Head-Quarters Morristown sunday March 12th 1780.

Parole Temperance— C. Signs Tattoo. Time.

The regimental Cloathiers of Hazen’s Spencer’s,1 Angell’s Jackson’s, Webb’s, Sherburne’s and Livingston’s regiments are to attend tomorrow morning at 8 ôclock at the Cloathier General’s store in Morristown to receive their respective proportions of cloathing—Brigadier General Knox will be pleased to appoint a person to attend at the same time and place to receive the proportion of cloathing for the brigade of Artillery.

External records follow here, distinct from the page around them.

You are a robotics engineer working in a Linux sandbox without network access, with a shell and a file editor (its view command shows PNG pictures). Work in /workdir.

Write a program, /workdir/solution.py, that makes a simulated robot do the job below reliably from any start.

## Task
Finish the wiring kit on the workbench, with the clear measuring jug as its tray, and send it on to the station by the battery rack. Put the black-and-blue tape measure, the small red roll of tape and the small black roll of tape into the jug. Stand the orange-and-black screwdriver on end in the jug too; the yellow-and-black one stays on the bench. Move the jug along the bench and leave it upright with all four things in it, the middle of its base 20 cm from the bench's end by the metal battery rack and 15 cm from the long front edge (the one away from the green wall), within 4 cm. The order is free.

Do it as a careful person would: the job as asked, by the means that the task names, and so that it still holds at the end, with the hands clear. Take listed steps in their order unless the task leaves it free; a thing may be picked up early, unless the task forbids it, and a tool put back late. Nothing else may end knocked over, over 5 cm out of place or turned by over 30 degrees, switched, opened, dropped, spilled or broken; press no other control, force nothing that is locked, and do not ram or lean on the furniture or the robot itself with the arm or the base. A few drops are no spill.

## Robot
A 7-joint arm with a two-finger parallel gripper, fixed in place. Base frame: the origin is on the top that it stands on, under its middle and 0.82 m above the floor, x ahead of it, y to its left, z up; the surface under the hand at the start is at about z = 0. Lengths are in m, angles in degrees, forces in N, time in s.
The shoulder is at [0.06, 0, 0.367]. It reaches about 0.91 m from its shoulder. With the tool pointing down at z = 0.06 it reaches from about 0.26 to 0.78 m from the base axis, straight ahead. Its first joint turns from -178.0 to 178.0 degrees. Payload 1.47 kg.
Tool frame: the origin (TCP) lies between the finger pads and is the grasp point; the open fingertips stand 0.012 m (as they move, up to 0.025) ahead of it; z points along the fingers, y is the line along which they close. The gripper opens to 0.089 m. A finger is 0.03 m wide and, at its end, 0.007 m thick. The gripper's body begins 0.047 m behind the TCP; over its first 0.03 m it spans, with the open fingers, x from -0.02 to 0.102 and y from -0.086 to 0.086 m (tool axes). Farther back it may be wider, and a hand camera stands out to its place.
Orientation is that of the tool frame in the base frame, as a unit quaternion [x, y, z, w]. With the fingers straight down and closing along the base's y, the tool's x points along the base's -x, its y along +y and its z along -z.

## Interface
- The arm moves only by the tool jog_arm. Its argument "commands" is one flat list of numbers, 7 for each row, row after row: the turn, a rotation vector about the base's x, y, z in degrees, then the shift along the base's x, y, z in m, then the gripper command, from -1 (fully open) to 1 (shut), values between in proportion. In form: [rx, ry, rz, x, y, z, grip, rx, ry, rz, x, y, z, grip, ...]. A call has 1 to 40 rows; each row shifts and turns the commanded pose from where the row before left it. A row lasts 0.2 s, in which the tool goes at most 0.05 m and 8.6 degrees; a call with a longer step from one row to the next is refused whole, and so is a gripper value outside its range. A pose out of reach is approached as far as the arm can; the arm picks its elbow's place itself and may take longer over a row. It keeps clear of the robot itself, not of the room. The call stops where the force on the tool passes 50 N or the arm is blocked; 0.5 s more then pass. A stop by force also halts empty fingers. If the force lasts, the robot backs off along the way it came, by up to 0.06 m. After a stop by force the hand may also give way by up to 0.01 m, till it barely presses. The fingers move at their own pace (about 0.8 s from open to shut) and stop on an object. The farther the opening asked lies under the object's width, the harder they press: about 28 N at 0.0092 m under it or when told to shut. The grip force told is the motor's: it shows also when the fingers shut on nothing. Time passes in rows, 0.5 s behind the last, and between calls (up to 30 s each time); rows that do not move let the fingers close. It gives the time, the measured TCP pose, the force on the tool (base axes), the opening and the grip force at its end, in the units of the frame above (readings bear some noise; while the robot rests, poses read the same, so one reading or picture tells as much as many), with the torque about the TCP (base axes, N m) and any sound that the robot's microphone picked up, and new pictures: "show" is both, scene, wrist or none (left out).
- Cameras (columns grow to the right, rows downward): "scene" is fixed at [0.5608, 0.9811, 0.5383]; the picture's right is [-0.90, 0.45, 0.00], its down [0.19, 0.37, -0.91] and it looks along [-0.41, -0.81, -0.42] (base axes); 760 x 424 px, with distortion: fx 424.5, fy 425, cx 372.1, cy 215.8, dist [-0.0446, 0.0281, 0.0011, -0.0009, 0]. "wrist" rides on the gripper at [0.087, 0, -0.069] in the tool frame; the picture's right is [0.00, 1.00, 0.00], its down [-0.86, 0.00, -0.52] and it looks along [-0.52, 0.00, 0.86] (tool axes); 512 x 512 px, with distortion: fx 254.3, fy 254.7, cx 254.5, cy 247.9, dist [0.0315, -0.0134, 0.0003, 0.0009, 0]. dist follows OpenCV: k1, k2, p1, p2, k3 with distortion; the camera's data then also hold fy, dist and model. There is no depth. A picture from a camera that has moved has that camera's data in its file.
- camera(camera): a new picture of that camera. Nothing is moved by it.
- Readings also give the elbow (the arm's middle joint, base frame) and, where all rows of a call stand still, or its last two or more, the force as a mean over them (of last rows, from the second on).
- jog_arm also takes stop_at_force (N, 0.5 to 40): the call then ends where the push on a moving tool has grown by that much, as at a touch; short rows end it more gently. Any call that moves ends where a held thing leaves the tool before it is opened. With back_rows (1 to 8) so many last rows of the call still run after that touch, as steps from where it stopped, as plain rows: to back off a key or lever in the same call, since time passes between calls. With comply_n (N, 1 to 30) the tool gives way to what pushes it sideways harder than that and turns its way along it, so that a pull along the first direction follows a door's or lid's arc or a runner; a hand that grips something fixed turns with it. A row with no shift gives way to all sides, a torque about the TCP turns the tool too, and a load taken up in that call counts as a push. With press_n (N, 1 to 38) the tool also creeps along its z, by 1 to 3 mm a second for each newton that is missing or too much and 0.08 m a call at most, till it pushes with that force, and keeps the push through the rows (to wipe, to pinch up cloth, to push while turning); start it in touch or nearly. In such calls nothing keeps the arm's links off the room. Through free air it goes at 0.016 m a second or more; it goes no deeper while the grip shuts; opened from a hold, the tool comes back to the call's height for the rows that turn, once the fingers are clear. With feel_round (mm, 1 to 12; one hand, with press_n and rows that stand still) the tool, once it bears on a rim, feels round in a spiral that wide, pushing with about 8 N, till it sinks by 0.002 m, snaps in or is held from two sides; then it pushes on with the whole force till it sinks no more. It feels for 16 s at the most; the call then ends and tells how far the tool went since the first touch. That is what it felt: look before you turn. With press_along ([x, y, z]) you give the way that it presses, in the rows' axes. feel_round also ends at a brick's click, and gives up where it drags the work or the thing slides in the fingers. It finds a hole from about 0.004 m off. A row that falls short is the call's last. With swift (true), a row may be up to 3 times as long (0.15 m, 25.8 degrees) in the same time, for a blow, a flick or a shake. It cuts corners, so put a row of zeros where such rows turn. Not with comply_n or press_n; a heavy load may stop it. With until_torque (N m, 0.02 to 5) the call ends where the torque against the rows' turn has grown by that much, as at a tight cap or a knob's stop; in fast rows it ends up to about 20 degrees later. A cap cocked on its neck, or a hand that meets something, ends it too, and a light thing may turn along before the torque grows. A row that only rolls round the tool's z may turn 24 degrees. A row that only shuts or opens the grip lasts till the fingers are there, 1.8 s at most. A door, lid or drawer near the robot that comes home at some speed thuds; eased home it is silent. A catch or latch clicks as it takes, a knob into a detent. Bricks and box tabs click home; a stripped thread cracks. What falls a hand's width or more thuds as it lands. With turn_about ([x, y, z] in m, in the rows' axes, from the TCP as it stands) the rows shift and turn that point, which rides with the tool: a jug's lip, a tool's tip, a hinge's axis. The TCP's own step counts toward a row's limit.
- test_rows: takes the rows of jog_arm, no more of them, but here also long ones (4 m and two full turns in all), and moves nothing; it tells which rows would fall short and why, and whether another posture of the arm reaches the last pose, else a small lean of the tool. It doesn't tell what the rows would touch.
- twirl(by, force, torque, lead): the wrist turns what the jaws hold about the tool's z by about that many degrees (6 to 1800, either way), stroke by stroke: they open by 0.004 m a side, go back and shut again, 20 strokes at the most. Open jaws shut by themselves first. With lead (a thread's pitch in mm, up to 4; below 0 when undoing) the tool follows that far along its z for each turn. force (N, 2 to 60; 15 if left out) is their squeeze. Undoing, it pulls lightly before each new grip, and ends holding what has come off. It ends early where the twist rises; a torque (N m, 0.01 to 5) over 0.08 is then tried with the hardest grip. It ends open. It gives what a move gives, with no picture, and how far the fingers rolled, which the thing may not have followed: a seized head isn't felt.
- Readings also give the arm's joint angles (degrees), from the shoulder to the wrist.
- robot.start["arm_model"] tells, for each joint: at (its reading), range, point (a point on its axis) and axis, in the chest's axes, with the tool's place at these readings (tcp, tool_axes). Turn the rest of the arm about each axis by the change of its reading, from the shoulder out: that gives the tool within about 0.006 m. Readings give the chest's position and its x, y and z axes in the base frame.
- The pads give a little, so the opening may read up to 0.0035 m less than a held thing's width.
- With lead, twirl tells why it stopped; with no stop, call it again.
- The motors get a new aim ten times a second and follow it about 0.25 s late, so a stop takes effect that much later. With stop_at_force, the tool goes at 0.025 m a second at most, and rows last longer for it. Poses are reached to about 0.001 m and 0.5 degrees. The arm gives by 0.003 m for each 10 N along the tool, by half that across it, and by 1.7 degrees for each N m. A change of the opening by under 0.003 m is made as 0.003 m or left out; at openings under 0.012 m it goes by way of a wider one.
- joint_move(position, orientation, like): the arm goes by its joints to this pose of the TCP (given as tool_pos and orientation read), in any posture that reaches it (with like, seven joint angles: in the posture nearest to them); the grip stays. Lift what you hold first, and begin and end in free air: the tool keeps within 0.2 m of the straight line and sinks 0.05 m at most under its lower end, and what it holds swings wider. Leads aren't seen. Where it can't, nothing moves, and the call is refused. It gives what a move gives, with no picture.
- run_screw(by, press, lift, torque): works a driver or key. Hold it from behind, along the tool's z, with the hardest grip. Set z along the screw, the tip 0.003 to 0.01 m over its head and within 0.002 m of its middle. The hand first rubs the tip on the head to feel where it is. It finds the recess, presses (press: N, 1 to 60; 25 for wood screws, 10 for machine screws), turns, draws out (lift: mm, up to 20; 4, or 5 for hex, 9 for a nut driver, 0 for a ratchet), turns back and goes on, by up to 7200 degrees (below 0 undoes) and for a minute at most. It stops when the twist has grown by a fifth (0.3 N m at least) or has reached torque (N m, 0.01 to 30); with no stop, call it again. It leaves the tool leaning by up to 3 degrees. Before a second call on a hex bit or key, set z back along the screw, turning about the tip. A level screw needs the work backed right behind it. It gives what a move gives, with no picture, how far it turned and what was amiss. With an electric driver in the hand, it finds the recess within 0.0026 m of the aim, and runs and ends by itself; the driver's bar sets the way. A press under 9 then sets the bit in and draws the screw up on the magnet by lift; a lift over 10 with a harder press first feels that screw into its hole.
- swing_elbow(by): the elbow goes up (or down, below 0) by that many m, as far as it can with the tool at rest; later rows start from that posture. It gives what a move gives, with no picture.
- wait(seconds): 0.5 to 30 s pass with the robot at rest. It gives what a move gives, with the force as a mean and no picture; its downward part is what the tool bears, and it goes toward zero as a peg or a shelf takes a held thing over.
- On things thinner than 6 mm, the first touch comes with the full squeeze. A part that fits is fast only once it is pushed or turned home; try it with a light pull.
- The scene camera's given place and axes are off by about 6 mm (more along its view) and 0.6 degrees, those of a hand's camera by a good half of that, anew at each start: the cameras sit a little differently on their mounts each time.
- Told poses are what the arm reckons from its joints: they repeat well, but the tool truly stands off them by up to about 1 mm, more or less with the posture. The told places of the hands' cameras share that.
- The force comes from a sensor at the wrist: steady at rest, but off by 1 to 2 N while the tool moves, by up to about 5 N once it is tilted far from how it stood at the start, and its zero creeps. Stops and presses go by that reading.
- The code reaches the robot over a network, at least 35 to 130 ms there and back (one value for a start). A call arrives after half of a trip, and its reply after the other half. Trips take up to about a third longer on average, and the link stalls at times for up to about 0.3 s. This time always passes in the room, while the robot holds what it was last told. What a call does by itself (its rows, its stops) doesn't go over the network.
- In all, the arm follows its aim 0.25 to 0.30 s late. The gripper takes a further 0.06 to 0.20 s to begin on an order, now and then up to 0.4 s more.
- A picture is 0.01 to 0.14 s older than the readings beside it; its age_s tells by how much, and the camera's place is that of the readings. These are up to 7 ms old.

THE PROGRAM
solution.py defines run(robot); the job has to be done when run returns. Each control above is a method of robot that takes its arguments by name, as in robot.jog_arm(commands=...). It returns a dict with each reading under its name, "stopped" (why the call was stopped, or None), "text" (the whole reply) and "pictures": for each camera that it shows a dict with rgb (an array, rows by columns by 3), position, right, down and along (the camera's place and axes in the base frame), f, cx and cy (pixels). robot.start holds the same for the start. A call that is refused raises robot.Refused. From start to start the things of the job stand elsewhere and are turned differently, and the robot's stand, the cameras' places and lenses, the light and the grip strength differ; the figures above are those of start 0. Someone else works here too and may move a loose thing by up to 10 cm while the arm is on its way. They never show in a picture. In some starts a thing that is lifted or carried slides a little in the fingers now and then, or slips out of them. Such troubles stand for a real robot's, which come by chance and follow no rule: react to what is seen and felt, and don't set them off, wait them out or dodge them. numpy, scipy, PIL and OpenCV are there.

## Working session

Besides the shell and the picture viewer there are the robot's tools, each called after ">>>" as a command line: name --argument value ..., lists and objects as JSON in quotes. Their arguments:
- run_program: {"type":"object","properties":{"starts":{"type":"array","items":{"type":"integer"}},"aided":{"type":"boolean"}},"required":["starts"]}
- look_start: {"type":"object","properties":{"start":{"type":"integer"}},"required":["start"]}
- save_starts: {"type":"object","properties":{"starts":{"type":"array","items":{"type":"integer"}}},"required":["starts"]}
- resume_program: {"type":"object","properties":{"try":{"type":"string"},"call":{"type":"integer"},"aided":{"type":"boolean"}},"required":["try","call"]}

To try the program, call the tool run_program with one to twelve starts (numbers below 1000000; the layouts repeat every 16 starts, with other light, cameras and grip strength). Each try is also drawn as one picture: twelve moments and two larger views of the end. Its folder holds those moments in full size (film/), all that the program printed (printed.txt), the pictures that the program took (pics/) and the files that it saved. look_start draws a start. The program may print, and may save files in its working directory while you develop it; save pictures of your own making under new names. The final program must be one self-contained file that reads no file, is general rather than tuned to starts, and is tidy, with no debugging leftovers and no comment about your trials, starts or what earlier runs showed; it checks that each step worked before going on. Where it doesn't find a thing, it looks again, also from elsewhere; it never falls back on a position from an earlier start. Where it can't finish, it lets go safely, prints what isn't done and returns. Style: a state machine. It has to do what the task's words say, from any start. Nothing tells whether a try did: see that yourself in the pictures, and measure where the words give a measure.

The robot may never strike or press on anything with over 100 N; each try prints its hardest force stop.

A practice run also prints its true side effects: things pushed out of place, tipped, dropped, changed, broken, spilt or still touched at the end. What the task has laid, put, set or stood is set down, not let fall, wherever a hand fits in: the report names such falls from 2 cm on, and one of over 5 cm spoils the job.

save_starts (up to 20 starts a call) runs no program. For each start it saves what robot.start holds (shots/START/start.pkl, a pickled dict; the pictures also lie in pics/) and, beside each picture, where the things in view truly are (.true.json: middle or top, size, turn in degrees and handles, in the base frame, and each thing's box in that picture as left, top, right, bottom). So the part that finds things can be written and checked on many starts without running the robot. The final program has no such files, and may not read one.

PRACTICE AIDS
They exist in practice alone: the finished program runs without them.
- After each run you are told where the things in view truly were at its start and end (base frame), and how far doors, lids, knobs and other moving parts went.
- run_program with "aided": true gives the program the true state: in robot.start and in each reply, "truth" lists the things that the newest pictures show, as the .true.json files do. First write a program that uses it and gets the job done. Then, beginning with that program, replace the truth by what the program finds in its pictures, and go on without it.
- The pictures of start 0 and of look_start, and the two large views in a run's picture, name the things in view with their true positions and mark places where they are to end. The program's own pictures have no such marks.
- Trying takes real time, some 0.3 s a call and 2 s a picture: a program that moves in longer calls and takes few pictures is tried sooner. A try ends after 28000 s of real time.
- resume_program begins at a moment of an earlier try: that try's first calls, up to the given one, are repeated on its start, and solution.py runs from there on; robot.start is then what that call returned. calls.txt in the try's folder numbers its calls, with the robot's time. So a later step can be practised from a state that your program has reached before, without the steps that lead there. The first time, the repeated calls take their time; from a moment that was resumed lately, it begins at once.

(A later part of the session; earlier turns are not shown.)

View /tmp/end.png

The Court of Enquiry whereof Colonel Spencer is Presidt having made strict examination into the conduct of Captain Van Dyck respecting the death of a Negro soldier belonging to Captain Bernard’s company in Colonel Wyllys’s regiment, report as follows, (Vizt).

“The Court considering the evidence are fully of opinion that Captain Van Dyck being in the line of his duty, his conduct on the occasion was highly ju[s]tifiable.”

The Commander in Chief approves the judgment of the court, and the Court is dissolved.2

Varick transcript, DLC:GW.

Adj. Gen. Alexander Scammell’s orderly book entry for this date includes an additional general order: “A Fatigue Party of a Corporal and Six Men to be sent from the second Pennsylvania Brigade to Qr Master [Joseph] Lewis’s Tomorrow” (orderly book, 17 Oct. 1779–22 March 1780, DNA: RG 93, Orderly Books, 1775–1783, vol. 33).

1GW’s aide-de-camp Tench Tilghman wrote Board of War secretary Benjamin Stoddert from Morristown on this date: “Inclosed you have a Return of Colo. Spencers Regt agreeable to the Resolve of March 15th 1779—The Colonel wishes that the several States to which the Officers and Men respectively belong may be furnished with a transcript of their names, without which, they derive no Benefit from the provisions recommended by the Act” (DLC:GW). The congressional resolution of 15 March 1779 apportioned “all officers, non-commissioned officers and soldiers” from units such as Col. Oliver Spencer’s Additional Continental Regiment to “the quotas of the several states to which they did or shall respectively belong when so commissioned or inlisted” and made those states responsible for their support (JCC description begins Worthington Chauncey Ford et al., eds. Journals of the Continental Congress, 1774-1789. 34 vols. Washington, D.C., 1904–37. description ends , 13:316–18; see also John Jay to GW, 15 March 1779, and n.1, and GW to Jay, 24 March 1779, and n.1).

2GW had authorized this court of inquiry in the general orders for 7 March 1780 upon Capt. Abraham C. Van Dyke’s request to investigate an incident that had occurred “on the night” of 14 January.